But, we were making headway before the crisis. It is harder if there is only one child, and the elder is stubborn. If there are several kids, all unified, and if they insist, they can get mom or dad to move.

If the elder should no longer drive, then that might be the final straw, though.

You will never win an argument with a demented person. Because the demented person cannot reason, has little judgement about safety, and is afraid of change. You might win one or two over with a field trip to a nice ALF, maybe. But sometimes the adult kids have to insist strongly.

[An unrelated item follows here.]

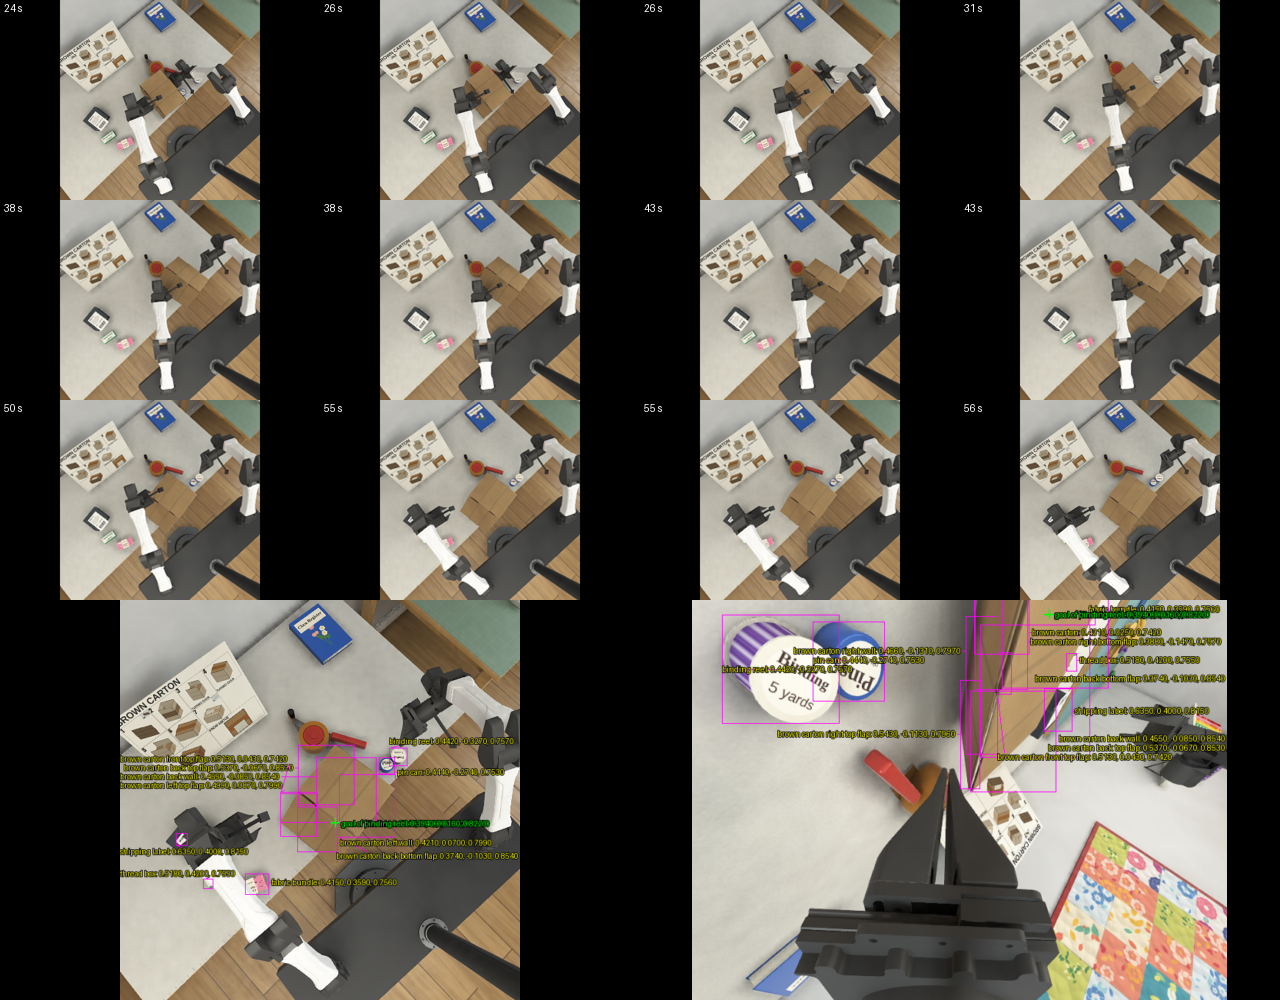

When your parent is aging, have him or her do a POA for the future. If you can legally handle the affairs of him or her, your problems will be much less. Then when the elder can't handle day to day finances, or the paying of taxes, you can smoothly take over. This is a hard, hard road. There are no easy answers.
You are very fortunate to have support from siblings. I'm the only available relative in my case, and my aunt is obsessive-compulsive, and a hoarder -- which makes it even harder for her to leave her home and possessions, since she knows that no matter where she goes she is not going to be able to take most of her "treasures." Ironically, when it comes to matters other than her living arrangements -- and her driving -- she is really a sweet old lady, which makes it hard to push the envelope with her.

I have the POA, but that document only comes into play if she is declared incompetent, or if she agrees with my interventions. Its been suggested to me that I speak to a social worker, but I am afraid that if I involve the government, it will lead to her being forcefully dragged out of her home, which I think could cause a nervous breakdown, if not a heart attack.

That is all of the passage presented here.